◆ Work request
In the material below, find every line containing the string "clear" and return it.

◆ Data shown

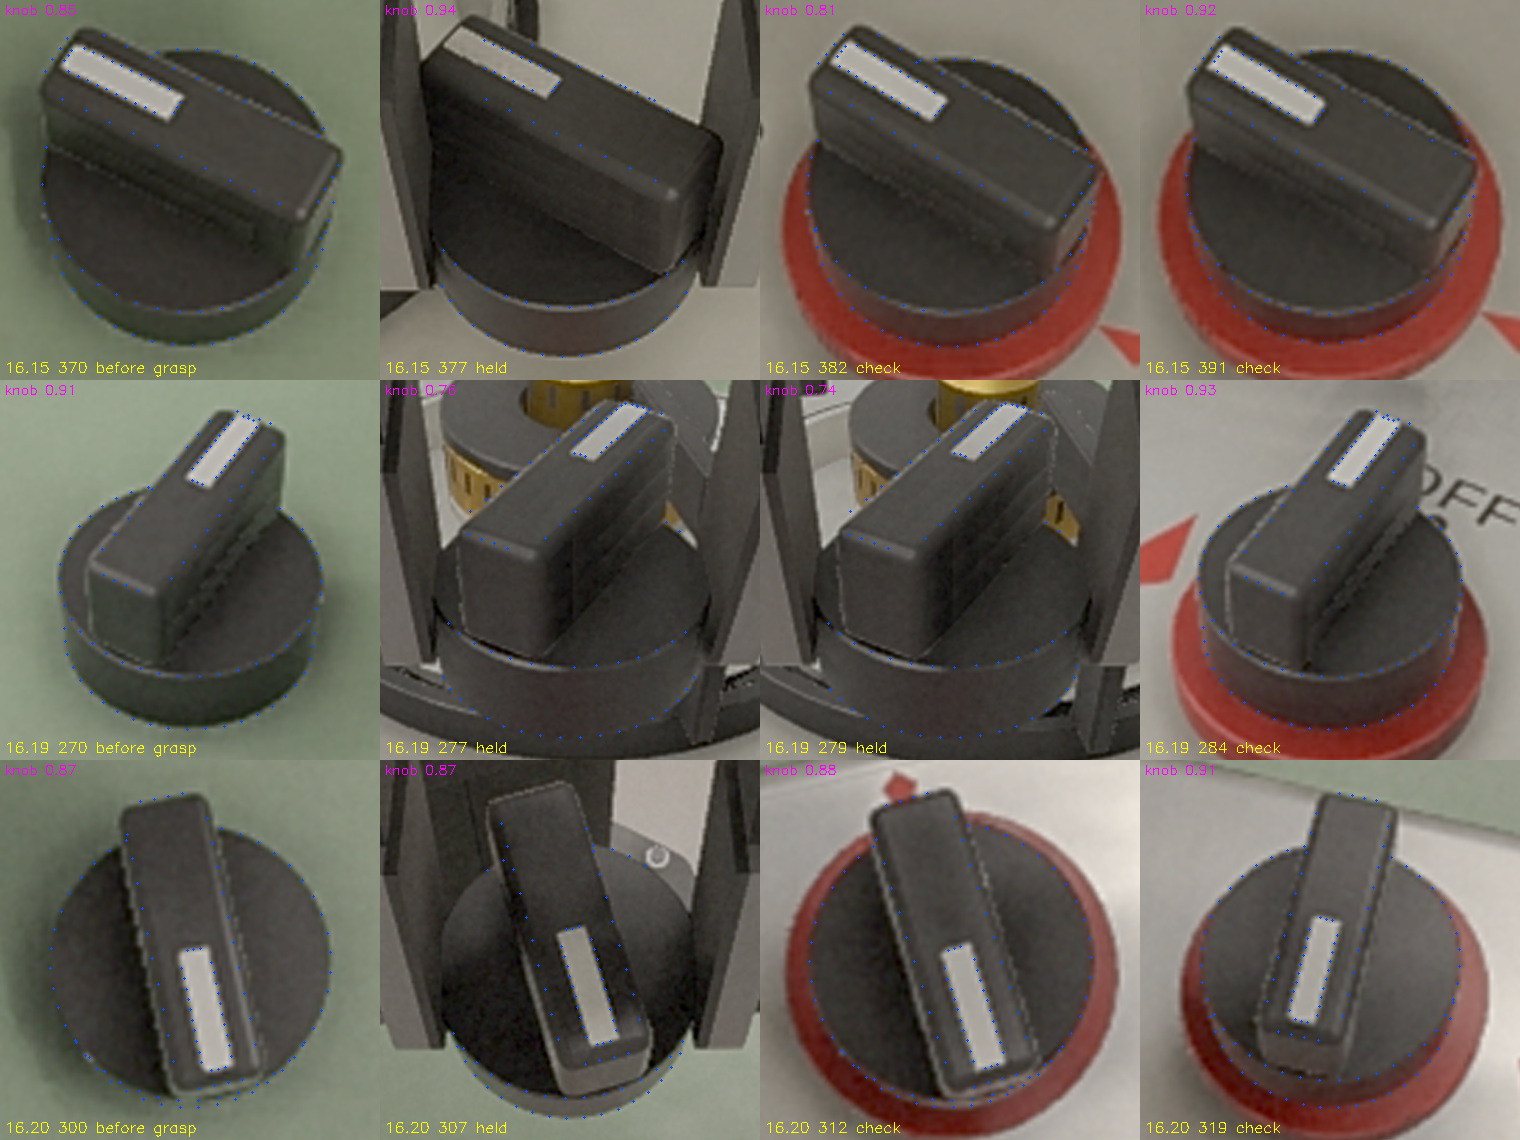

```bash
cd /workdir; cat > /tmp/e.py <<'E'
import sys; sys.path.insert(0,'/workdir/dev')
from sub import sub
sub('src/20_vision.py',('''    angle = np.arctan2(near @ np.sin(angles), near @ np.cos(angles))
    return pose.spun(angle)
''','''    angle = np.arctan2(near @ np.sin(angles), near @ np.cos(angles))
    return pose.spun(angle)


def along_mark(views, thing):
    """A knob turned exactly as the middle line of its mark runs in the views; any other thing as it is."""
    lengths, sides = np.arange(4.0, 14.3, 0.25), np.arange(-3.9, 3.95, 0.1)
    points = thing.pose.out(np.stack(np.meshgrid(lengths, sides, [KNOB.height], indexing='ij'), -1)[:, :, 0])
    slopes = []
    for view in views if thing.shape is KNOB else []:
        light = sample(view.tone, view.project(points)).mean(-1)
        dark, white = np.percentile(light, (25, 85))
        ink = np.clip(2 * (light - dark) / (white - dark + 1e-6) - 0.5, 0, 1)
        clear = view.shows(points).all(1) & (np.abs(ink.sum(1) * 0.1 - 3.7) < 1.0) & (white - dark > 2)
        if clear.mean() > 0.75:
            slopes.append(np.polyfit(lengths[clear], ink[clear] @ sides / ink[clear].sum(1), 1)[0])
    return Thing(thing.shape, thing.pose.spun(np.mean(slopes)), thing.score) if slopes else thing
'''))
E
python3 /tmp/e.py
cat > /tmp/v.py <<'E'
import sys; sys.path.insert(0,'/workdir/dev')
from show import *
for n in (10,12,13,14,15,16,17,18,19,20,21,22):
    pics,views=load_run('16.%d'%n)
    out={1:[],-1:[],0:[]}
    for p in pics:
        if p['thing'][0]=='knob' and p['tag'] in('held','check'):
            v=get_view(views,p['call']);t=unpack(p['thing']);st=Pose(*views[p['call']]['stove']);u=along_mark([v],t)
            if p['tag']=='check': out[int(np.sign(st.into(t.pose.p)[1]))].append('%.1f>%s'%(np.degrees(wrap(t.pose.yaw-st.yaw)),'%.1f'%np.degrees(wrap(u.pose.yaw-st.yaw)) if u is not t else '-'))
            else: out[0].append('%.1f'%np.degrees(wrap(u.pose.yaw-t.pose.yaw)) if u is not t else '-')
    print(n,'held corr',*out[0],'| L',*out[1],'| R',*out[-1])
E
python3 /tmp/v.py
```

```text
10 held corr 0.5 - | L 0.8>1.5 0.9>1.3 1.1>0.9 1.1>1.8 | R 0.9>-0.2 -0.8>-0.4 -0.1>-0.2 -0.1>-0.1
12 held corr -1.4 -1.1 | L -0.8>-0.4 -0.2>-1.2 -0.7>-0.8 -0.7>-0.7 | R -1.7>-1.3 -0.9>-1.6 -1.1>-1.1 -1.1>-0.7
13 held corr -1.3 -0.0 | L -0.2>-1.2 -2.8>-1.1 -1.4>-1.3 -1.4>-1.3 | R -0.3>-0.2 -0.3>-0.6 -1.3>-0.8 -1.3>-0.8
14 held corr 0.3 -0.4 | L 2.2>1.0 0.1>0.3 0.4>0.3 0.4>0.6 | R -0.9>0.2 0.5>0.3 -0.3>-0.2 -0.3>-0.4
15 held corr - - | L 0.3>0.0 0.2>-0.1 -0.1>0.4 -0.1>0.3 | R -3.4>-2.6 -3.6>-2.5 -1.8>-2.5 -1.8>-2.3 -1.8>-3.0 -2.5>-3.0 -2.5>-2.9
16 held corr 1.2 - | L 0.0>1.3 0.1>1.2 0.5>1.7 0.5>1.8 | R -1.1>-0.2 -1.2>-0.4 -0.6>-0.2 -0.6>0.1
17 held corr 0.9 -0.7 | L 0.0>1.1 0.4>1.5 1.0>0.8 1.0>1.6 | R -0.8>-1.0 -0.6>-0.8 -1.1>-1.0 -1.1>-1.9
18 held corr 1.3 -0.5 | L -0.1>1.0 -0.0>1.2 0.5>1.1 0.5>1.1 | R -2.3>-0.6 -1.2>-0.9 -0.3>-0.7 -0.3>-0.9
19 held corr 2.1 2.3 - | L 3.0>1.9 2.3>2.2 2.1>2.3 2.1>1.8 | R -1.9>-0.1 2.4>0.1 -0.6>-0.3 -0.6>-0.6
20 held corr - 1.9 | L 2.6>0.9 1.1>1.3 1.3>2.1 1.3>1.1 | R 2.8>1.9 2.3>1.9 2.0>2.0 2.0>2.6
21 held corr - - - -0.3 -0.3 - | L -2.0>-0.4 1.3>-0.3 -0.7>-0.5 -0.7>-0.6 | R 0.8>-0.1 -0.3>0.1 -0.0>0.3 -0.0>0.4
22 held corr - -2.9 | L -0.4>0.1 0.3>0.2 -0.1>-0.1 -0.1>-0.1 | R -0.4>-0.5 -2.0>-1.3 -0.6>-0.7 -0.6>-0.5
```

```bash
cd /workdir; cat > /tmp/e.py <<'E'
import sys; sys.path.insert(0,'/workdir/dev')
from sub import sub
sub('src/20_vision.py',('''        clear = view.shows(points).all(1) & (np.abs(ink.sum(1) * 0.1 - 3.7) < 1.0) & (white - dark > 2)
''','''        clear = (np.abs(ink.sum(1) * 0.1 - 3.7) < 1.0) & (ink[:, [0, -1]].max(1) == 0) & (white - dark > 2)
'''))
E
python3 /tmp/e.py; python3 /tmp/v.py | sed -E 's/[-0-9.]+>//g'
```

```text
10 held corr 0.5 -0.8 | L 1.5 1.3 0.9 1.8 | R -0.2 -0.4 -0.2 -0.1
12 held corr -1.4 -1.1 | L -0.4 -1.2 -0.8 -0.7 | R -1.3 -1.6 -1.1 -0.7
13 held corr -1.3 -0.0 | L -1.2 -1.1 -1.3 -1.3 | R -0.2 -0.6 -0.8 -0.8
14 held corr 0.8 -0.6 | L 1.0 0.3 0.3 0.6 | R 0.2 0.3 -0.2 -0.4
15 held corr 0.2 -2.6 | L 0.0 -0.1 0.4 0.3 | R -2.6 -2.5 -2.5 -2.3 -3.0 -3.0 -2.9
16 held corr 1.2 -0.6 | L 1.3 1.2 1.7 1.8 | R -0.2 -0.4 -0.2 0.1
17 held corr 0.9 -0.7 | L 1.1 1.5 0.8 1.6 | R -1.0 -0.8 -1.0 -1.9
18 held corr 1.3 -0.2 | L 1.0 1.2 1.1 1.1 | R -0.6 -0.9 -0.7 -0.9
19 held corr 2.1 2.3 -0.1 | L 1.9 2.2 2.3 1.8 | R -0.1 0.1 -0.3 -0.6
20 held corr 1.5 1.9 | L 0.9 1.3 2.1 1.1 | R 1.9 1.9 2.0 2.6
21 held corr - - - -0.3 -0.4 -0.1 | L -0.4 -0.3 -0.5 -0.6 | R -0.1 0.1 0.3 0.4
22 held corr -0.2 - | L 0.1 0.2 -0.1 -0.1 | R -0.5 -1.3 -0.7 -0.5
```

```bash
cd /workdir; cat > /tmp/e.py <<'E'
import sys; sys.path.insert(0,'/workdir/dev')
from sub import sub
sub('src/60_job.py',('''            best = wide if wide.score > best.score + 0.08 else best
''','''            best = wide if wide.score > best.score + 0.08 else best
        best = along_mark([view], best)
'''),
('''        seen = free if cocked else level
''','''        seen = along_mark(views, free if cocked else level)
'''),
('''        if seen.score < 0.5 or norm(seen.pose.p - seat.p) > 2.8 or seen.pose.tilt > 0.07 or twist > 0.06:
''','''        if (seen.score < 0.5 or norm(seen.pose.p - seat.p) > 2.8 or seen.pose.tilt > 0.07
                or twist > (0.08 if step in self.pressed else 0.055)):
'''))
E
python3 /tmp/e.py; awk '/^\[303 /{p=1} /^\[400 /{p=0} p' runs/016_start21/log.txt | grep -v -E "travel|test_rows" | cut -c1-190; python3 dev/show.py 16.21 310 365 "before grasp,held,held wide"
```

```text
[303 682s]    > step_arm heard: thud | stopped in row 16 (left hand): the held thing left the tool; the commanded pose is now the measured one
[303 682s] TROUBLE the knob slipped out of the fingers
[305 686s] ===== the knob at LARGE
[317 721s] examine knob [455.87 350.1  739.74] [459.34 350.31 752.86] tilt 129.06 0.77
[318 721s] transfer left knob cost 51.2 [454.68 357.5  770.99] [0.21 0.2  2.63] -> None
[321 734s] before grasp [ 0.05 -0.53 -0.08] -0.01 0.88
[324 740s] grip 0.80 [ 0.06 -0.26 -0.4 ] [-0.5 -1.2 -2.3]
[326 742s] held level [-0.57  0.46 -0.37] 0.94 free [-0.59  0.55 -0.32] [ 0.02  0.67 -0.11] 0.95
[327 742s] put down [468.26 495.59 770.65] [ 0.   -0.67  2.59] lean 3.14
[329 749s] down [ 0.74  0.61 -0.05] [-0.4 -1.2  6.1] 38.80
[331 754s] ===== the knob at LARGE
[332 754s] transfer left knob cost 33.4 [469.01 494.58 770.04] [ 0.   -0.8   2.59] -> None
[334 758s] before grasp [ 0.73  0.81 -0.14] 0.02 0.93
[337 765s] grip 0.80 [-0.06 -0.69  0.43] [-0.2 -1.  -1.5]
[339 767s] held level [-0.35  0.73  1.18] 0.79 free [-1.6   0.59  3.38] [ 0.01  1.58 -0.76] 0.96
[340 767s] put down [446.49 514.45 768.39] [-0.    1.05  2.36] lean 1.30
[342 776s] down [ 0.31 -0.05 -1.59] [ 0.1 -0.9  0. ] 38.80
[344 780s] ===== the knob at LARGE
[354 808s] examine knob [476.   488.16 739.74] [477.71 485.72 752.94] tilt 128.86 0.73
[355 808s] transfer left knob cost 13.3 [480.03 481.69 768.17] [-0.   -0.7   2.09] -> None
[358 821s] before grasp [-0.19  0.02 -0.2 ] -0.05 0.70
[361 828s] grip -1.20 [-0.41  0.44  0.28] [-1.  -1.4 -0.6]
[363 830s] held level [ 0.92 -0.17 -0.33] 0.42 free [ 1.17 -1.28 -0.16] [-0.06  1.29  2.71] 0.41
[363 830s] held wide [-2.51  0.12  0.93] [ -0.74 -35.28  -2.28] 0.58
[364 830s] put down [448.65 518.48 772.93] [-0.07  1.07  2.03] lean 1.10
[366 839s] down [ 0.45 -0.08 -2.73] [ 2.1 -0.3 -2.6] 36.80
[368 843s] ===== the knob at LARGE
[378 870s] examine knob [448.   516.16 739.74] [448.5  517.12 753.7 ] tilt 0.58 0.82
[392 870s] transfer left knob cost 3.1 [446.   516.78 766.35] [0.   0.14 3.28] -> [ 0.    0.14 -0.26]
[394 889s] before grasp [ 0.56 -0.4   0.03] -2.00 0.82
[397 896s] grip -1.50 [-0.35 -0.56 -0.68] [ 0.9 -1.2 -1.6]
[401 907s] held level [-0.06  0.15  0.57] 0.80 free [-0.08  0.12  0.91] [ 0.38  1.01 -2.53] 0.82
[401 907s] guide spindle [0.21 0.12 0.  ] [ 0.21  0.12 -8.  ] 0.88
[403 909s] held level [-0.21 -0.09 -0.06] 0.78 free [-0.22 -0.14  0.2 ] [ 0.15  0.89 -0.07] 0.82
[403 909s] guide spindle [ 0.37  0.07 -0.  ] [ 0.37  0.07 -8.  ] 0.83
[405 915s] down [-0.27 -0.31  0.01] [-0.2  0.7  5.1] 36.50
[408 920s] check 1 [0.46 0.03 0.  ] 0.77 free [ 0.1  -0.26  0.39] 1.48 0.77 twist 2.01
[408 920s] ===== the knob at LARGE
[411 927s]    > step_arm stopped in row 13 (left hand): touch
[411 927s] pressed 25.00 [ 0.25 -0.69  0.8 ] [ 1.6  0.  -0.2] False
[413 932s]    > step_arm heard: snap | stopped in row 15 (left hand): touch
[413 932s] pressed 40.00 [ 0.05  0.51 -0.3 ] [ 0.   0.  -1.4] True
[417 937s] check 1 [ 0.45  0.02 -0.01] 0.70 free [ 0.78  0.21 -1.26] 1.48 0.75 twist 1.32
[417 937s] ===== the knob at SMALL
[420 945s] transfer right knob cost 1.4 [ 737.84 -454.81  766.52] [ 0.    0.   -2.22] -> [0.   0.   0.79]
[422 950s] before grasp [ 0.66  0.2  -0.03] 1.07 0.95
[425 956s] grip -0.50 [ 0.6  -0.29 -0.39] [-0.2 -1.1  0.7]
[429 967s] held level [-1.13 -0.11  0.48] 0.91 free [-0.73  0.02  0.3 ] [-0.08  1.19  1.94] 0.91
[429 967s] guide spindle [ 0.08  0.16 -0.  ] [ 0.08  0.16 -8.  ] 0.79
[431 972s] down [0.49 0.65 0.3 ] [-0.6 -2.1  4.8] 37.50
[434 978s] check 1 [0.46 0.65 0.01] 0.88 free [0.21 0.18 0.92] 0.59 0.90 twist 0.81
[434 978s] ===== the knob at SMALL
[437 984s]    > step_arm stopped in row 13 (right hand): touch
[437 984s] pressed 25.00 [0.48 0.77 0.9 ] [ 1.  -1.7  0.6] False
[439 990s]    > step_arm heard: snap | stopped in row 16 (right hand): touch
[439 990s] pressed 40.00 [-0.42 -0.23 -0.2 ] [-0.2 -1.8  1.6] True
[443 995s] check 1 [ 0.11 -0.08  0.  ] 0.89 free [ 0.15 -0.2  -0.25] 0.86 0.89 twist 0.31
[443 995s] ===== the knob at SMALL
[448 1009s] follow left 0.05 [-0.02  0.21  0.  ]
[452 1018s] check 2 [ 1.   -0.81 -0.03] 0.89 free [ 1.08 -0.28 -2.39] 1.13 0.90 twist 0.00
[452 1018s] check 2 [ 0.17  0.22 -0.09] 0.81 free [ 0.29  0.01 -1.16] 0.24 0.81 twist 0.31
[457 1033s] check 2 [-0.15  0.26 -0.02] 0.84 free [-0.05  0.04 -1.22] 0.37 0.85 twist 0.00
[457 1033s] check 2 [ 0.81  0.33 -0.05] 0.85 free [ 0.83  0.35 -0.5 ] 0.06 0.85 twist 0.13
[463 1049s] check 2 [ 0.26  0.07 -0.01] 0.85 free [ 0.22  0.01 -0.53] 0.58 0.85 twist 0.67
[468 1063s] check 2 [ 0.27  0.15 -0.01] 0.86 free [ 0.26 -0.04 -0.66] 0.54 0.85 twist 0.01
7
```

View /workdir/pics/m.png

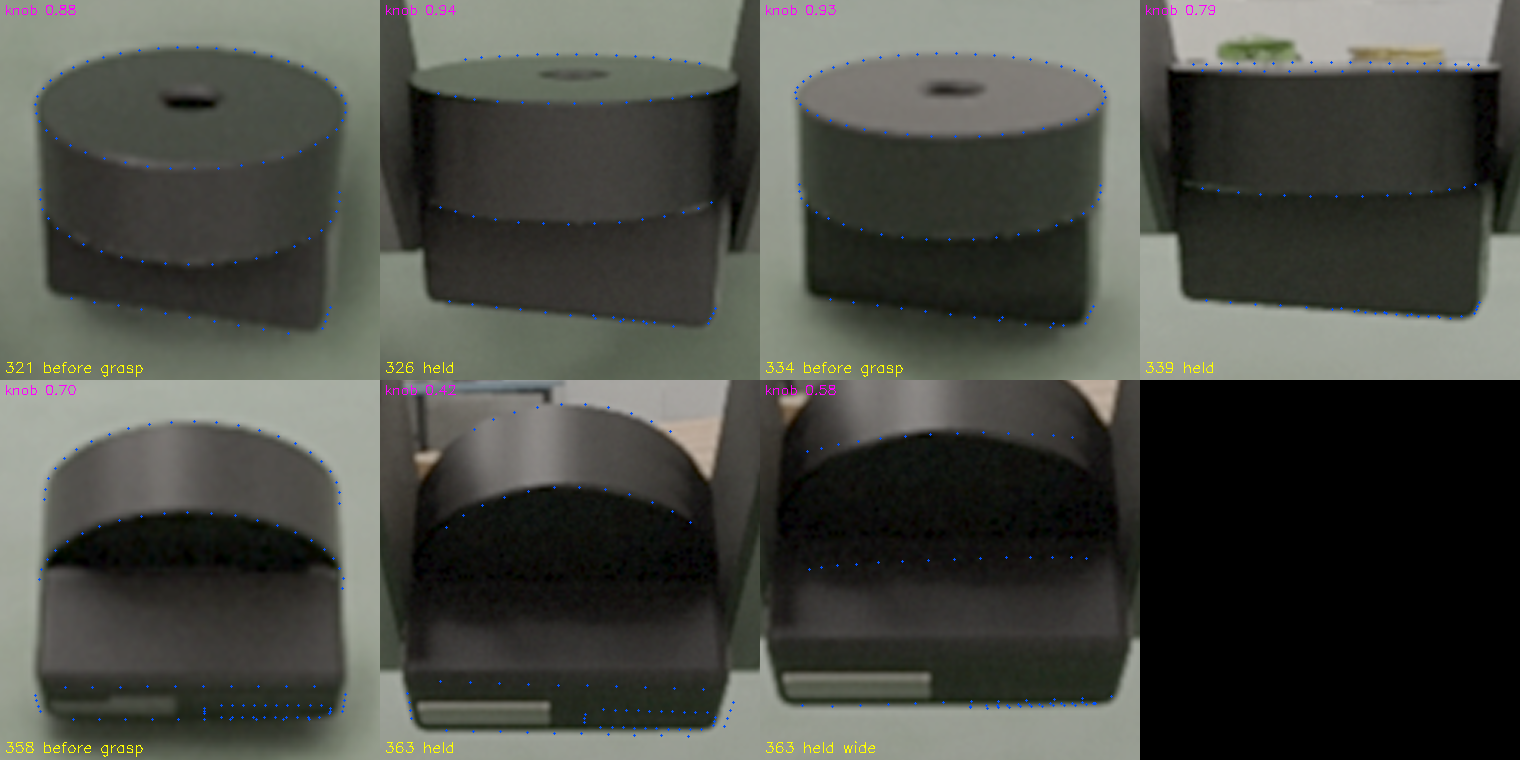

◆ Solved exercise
        clear = view.shows(points).all(1) & (np.abs(ink.sum(1) * 0.1 - 3.7) < 1.0) & (white - dark > 2)
        if clear.mean() > 0.75:
            slopes.append(np.polyfit(lengths[clear], ink[clear] @ sides / ink[clear].sum(1), 1)[0])
sub('src/20_vision.py',('''        clear = view.shows(points).all(1) & (np.abs(ink.sum(1) * 0.1 - 3.7) < 1.0) & (white - dark > 2)
''','''        clear = (np.abs(ink.sum(1) * 0.1 - 3.7) < 1.0) & (ink[:, [0, -1]].max(1) == 0) & (white - dark > 2)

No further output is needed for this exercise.